Agricultural Cooperatives

Contracting with groups of farmers (as opposed to just individuals) may also reduce the risk of reneging. For example, smallholder farmer cooperatives and associations allow supermarkets and exporters to contract with a single entity rather than many smallholders, which makes it easier to include poor farmers in modern supply chains. Smallholder participation in output markets has also been successfully facilitated through tied credit, technical assistance and training provided by supermarkets and other downstream purchasers. However, within the cooperative, problems often arise that prevent benefits from being shared evenly. For example, large farmers within the group may use their power to distort the collective’s functioning.

External interventions to provide training on management or negotiation may help improve the performance of farmer organizations. In an ATAI pilot project, De Janvry and coauthors investigate how to improve contract enforcement for these types of arrangements in Senegal. Approaches to improving input and output market efficiency must further engage the private sector as a reliable source of inputs and a provider of reliable output markets.

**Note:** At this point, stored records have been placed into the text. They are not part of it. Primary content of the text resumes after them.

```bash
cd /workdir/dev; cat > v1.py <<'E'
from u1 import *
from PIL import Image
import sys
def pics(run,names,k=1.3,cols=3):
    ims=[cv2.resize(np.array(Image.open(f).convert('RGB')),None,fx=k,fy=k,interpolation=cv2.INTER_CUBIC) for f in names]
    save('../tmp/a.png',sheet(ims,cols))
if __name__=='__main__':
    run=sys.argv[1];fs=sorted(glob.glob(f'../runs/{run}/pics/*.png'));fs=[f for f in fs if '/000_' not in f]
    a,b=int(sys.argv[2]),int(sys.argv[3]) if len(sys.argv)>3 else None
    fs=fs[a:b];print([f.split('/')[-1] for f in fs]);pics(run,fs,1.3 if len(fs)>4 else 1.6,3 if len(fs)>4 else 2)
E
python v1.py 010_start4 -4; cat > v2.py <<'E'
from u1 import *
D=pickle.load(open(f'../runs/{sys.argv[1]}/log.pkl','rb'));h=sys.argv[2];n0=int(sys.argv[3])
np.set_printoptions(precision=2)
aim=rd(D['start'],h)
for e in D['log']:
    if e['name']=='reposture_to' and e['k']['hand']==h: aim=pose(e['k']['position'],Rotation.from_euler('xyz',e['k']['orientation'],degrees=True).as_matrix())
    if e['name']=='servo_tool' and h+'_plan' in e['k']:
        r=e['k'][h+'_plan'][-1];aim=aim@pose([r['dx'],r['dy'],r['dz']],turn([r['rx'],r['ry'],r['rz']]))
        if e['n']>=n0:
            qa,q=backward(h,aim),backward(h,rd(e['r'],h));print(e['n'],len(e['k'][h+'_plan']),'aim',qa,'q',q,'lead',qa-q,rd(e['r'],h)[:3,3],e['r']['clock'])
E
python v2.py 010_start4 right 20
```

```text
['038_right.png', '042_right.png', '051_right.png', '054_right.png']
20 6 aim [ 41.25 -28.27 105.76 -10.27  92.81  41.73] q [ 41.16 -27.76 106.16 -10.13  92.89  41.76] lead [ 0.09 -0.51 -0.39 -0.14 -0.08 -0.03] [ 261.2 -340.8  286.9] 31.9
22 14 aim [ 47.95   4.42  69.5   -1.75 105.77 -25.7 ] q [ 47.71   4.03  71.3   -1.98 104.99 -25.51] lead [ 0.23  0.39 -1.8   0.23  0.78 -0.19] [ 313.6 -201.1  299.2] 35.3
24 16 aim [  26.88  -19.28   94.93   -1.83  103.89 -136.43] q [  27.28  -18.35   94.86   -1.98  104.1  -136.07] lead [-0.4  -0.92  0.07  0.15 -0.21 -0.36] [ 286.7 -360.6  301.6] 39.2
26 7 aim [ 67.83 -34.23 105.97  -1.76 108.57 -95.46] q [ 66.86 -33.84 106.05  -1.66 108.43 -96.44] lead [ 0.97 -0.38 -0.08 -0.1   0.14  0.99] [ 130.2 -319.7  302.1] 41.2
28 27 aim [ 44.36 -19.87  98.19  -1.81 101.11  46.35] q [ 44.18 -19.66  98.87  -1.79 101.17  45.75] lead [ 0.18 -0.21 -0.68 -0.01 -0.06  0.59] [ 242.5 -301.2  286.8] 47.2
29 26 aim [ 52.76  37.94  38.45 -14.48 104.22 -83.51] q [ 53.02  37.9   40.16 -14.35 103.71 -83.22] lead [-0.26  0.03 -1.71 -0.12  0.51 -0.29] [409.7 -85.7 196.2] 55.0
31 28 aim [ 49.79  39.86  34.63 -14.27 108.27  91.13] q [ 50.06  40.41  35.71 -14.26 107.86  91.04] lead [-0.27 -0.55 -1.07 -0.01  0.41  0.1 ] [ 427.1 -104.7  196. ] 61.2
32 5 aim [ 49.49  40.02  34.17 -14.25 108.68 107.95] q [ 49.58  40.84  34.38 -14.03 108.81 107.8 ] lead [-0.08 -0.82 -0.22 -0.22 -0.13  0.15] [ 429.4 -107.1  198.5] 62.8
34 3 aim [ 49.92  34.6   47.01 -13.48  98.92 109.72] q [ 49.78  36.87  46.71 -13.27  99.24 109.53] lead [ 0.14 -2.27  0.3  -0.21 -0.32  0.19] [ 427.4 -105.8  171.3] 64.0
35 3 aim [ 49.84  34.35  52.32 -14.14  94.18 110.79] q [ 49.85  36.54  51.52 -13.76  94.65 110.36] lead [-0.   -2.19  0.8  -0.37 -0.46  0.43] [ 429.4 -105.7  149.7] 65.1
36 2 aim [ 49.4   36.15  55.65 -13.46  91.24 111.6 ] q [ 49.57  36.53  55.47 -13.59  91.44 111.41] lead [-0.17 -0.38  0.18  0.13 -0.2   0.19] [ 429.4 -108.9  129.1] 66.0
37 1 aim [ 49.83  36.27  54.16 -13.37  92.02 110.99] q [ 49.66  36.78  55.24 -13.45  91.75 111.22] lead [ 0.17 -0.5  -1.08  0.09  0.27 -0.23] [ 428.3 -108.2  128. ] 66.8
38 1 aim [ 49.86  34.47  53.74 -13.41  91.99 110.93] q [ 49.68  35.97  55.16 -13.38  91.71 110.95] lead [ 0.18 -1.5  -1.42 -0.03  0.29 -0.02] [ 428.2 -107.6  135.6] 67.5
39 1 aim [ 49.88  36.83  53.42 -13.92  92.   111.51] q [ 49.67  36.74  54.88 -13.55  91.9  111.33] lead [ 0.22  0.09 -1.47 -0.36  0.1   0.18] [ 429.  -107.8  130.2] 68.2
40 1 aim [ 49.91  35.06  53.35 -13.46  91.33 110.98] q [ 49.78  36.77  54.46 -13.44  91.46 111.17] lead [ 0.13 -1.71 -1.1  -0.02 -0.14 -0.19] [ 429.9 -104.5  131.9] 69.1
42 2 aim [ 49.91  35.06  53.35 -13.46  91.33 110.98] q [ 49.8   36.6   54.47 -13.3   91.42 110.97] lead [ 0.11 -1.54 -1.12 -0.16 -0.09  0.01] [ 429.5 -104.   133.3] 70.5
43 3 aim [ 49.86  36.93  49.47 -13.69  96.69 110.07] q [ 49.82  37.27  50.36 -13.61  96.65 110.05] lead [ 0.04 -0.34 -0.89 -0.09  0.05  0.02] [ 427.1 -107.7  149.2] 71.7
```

Monitoring Contract Farmers, Cooperatives and Extension Services

Groups of farmers are more likely to enter into mutually beneficial agreements if defection can be caught through reliable monitoring. Similarly, providers of agricultural inputs, including extension services, can be held accountable if monitoring of their activities is feasible and not too costly. Improving coordination of public service providers has been subject to a fair amount of rigorous research, much of which focuses on the accountability and monitoring of health workers and teachers in developing countries. These studies may offer lessons for improving public agricultural extension provision and other agricultural inputs. For example, a randomized evaluation that used cameras with tamperproof date and time recordings to monitor teacher attendance reduced absences by half, in part by decreasing monitoring costs and depersonalizing the monitoring process.3

In an ATAI funded project in Kenya, Casaburi, Kremer and Mullainathan will test the effectiveness of decentralizing decisions about input purchases to sugar outgrowers. Letting the individual farmers decide what input combinations are most appropriate for their fields and practices can lower monitoring costs and may help overcome input and output market inefficiencies.

1 Ashraf, Nava, James Berry and Jesse M. Shapiro. 2008. “Can Higher Prices Stimulate Product Use? Evidence from a Field Experiment in Zambia.” NBER Working Paper 13247.
2 Kremer, M. and E. Miguel (2007). "The Illusion of Sustainability." The Quarterly Journal of Economics 122(3): 1007-1065.; Cohen, J. and P. Dupas (2010). "Free Distribution or Cost-Sharing? Evidence from a Randomized Malaria Prevention Experiment*." Quarterly Journal of Economics 125(1): 1-45.
3 Duflo, E. and R. Hanna (2005). Monitoring Works: Getting Teachers to Come to School, Massachusetts Institute of Technology.